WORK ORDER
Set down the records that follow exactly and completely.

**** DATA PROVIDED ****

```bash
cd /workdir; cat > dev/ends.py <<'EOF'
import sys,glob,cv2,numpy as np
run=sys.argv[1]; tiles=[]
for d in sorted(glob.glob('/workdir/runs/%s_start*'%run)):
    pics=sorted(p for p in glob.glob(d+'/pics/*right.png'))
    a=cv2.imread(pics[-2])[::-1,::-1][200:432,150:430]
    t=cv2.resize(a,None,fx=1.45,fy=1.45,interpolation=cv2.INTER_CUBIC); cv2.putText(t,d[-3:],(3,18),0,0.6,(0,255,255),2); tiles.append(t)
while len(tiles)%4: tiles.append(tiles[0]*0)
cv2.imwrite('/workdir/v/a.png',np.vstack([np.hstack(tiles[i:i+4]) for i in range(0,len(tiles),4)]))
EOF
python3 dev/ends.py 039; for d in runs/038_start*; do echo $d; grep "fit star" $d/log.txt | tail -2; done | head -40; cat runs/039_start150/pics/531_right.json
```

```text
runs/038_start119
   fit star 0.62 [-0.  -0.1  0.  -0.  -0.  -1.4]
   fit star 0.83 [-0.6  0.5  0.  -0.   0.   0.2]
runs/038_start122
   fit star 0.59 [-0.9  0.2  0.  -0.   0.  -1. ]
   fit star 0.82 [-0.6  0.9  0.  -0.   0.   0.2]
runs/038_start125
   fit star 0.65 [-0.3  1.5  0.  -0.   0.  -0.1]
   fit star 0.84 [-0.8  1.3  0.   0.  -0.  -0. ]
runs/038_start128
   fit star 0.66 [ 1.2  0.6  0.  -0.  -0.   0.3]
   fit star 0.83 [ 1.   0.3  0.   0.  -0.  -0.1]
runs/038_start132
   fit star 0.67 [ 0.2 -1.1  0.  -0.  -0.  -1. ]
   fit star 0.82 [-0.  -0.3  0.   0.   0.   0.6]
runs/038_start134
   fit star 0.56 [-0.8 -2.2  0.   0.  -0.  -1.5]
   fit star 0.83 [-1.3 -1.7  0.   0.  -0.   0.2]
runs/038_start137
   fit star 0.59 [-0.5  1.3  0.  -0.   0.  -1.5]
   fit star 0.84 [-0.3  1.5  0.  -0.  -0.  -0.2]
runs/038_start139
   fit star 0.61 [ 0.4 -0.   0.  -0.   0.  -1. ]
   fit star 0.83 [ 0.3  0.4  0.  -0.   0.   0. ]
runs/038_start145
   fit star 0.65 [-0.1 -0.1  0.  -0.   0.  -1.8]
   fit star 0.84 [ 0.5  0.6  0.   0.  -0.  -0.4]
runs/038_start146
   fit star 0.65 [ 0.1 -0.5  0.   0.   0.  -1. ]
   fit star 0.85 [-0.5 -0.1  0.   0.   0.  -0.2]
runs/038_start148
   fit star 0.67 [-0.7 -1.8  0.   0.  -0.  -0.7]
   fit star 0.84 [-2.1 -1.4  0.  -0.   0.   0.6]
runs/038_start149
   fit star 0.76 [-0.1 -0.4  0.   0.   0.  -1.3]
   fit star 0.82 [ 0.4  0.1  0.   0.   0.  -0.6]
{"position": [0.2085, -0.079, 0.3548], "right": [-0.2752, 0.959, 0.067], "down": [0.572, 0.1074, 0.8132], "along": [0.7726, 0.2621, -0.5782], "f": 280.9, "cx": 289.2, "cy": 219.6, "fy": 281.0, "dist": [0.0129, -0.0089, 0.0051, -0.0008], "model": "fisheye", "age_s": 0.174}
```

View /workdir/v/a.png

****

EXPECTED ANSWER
```bash
cd /workdir; cat > dev/ends.py <<'EOF'
import sys,glob,cv2,numpy as np
run=sys.argv[1]; tiles=[]
for d in sorted(glob.glob('/workdir/runs/%s_start*'%run)):
    pics=sorted(p for p in glob.glob(d+'/pics/*right.png'))
    a=cv2.imread(pics[-2])[::-1,::-1][200:432,150:430]
    t=cv2.resize(a,None,fx=1.45,fy=1.45,interpolation=cv2.INTER_CUBIC); cv2.putText(t,d[-3:],(3,18),0,0.6,(0,255,255),2); tiles.append(t)
while len(tiles)%4: tiles.append(tiles[0]*0)
cv2.imwrite('/workdir/v/a.png',np.vstack([np.hstack(tiles[i:i+4]) for i in range(0,len(tiles),4)]))
EOF
python3 dev/ends.py 039; for d in runs/038_start*; do echo $d; grep "fit star" $d/log.txt | tail -2; done | head -40; cat runs/039_start150/pics/531_right.json
```

```text
runs/038_start119
   fit star 0.62 [-0.  -0.1  0.  -0.  -0.  -1.4]
   fit star 0.83 [-0.6  0.5  0.  -0.   0.   0.2]
runs/038_start122
   fit star 0.59 [-0.9  0.2  0.  -0.   0.  -1. ]
   fit star 0.82 [-0.6  0.9  0.  -0.   0.   0.2]
runs/038_start125
   fit star 0.65 [-0.3  1.5  0.  -0.   0.  -0.1]
   fit star 0.84 [-0.8  1.3  0.   0.  -0.  -0. ]
runs/038_start128
   fit star 0.66 [ 1.2  0.6  0.  -0.  -0.   0.3]
   fit star 0.83 [ 1.   0.3  0.   0.  -0.  -0.1]
runs/038_start132
   fit star 0.67 [ 0.2 -1.1  0.  -0.  -0.  -1. ]
   fit star 0.82 [-0.  -0.3  0.   0.   0.   0.6]
runs/038_start134
   fit star 0.56 [-0.8 -2.2  0.   0.  -0.  -1.5]
   fit star 0.83 [-1.3 -1.7  0.   0.  -0.   0.2]
runs/038_start137
   fit star 0.59 [-0.5  1.3  0.  -0.   0.  -1.5]
   fit star 0.84 [-0.3  1.5  0.  -0.  -0.  -0.2]
runs/038_start139
   fit star 0.61 [ 0.4 -0.   0.  -0.   0.  -1. ]
   fit star 0.83 [ 0.3  0.4  0.  -0.   0.   0. ]
runs/038_start145
   fit star 0.65 [-0.1 -0.1  0.  -0.   0.  -1.8]
   fit star 0.84 [ 0.5  0.6  0.   0.  -0.  -0.4]
runs/038_start146
   fit star 0.65 [ 0.1 -0.5  0.   0.   0.  -1. ]
   fit star 0.85 [-0.5 -0.1  0.   0.   0.  -0.2]
runs/038_start148
   fit star 0.67 [-0.7 -1.8  0.   0.  -0.  -0.7]
   fit star 0.84 [-2.1 -1.4  0.  -0.   0.   0.6]
runs/038_start149
   fit star 0.76 [-0.1 -0.4  0.   0.   0.  -1.3]
   fit star 0.82 [ 0.4  0.1  0.   0.   0.  -0.6]
{"position": [0.2085, -0.079, 0.3548], "right": [-0.2752, 0.959, 0.067], "down": [0.572, 0.1074, 0.8132], "along": [0.7726, 0.2621, -0.5782], "f": 280.9, "cx": 289.2, "cy": 219.6, "fy": 281.0, "dist": [0.0129, -0.0089, 0.0051, -0.0008], "model": "fisheye", "age_s": 0.174}
```

View /workdir/v/a.png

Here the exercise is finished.